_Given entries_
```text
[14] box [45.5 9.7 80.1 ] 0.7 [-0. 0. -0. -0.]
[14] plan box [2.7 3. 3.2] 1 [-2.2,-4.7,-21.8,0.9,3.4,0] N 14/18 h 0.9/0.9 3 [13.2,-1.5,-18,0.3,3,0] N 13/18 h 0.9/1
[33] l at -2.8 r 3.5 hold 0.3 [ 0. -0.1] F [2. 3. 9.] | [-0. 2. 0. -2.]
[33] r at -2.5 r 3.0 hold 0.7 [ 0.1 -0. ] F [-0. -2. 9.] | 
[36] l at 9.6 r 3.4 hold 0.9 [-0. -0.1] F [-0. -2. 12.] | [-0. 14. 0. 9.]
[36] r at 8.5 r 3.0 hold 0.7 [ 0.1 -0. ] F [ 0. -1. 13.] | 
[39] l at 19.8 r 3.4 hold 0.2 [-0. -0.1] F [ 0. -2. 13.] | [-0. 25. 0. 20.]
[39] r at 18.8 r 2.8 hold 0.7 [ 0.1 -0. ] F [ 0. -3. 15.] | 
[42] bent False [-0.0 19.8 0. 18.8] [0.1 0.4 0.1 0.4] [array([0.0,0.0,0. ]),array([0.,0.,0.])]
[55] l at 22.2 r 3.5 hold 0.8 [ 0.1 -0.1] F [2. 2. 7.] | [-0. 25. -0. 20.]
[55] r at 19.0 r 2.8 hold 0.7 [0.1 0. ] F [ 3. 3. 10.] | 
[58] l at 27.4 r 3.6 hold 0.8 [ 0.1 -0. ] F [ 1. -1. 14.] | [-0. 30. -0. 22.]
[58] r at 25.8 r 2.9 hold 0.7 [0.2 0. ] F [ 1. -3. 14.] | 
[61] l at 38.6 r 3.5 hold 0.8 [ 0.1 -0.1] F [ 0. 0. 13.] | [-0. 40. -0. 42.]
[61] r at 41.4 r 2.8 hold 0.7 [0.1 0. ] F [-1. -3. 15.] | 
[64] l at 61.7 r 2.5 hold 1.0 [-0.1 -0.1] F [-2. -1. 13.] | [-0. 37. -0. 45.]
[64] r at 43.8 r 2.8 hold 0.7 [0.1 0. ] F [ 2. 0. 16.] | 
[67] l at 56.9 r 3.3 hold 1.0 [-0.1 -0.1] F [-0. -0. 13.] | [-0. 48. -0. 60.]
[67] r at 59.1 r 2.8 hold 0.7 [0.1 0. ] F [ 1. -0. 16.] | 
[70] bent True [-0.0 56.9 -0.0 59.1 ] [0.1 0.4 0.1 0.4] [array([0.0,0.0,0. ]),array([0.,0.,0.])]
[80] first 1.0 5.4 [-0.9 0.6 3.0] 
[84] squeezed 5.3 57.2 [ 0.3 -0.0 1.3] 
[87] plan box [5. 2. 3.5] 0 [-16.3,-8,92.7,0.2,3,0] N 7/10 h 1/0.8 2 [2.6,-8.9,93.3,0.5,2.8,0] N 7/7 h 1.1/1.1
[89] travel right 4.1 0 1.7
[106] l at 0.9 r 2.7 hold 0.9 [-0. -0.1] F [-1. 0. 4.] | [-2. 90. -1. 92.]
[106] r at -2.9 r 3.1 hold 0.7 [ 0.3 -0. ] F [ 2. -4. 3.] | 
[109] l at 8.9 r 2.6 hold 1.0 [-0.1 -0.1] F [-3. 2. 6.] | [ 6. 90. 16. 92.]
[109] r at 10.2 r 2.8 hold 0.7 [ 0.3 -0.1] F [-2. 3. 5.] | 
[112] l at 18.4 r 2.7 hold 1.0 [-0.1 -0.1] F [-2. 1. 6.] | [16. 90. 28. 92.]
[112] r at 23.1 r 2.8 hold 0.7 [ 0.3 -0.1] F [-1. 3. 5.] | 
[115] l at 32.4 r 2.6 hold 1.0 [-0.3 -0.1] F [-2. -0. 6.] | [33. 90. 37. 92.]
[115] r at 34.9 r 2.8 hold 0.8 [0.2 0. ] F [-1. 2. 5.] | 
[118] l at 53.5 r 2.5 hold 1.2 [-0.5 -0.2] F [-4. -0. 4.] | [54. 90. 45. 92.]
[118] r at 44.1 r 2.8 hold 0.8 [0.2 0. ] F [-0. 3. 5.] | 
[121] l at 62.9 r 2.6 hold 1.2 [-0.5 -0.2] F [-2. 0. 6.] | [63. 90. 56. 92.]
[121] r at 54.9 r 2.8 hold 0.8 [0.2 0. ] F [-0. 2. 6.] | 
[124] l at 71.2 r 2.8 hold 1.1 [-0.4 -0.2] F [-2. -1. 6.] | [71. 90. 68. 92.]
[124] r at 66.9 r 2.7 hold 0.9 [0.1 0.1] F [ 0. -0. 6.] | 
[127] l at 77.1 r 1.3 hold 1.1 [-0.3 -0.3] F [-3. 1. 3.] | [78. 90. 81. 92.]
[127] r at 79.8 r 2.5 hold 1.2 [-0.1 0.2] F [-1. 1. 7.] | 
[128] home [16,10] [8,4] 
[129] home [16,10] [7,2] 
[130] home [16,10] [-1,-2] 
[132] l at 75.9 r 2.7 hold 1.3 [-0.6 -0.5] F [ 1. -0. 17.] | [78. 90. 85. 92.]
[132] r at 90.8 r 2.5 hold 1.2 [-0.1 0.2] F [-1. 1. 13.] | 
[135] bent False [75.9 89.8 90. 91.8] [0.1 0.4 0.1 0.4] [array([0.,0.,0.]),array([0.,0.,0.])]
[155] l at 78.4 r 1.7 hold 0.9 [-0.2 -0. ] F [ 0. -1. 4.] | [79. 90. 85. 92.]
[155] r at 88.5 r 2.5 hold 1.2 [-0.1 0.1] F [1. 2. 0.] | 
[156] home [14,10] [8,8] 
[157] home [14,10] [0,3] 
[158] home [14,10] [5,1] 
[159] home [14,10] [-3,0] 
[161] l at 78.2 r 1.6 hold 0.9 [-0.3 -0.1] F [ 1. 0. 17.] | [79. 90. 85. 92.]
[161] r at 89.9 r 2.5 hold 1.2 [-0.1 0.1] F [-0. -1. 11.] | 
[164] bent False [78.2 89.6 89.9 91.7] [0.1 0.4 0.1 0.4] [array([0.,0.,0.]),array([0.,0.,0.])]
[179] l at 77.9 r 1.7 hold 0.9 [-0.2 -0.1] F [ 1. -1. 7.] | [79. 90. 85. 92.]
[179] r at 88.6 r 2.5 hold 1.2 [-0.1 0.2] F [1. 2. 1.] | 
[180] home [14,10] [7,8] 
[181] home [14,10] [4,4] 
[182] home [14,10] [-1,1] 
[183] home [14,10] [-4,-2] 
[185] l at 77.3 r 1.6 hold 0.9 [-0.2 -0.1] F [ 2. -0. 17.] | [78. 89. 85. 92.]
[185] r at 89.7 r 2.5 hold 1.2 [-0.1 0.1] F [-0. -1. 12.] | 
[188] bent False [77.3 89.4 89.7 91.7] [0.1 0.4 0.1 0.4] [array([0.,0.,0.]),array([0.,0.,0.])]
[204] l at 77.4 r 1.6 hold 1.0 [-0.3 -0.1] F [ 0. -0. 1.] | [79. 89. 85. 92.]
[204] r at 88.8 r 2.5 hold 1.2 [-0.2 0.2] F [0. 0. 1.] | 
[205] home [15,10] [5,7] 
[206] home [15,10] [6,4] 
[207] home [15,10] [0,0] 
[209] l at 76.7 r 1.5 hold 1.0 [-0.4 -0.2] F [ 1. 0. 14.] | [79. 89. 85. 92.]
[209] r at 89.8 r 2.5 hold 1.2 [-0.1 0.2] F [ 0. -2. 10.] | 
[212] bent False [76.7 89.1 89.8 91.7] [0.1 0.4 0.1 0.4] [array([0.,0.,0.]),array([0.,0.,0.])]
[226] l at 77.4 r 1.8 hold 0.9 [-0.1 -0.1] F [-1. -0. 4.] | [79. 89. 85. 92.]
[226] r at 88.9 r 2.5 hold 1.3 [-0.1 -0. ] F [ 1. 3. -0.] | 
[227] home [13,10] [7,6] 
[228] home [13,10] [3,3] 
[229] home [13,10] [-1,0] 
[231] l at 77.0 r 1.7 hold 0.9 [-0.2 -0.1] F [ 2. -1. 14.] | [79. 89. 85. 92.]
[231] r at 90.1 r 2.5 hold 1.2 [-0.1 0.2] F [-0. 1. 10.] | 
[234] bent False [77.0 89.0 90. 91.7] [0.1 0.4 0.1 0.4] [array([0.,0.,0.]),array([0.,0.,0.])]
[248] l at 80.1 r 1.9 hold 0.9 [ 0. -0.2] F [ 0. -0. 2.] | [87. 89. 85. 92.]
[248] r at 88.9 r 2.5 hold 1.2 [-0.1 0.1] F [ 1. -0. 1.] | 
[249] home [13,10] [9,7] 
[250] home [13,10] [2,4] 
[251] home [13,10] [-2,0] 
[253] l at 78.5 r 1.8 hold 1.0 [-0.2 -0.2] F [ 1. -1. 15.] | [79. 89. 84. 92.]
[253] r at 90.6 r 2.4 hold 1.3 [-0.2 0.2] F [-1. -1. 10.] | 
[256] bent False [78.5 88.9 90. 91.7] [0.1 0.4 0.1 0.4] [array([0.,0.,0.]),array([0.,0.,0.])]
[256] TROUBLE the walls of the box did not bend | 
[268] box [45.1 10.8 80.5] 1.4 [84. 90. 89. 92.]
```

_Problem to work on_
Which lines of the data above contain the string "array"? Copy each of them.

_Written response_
[42] bent False [-0.0 19.8 0. 18.8] [0.1 0.4 0.1 0.4] [array([0.0,0.0,0. ]),array([0.,0.,0.])]
[70] bent True [-0.0 56.9 -0.0 59.1 ] [0.1 0.4 0.1 0.4] [array([0.0,0.0,0. ]),array([0.,0.,0.])]
[135] bent False [75.9 89.8 90. 91.8] [0.1 0.4 0.1 0.4] [array([0.,0.,0.]),array([0.,0.,0.])]
[164] bent False [78.2 89.6 89.9 91.7] [0.1 0.4 0.1 0.4] [array([0.,0.,0.]),array([0.,0.,0.])]
[188] bent False [77.3 89.4 89.7 91.7] [0.1 0.4 0.1 0.4] [array([0.,0.,0.]),array([0.,0.,0.])]
[212] bent False [76.7 89.1 89.8 91.7] [0.1 0.4 0.1 0.4] [array([0.,0.,0.]),array([0.,0.,0.])]
[234] bent False [77.0 89.0 90. 91.7] [0.1 0.4 0.1 0.4] [array([0.,0.,0.]),array([0.,0.,0.])]
[256] bent False [78.5 88.9 90. 91.7] [0.1 0.4 0.1 0.4] [array([0.,0.,0.]),array([0.,0.,0.])]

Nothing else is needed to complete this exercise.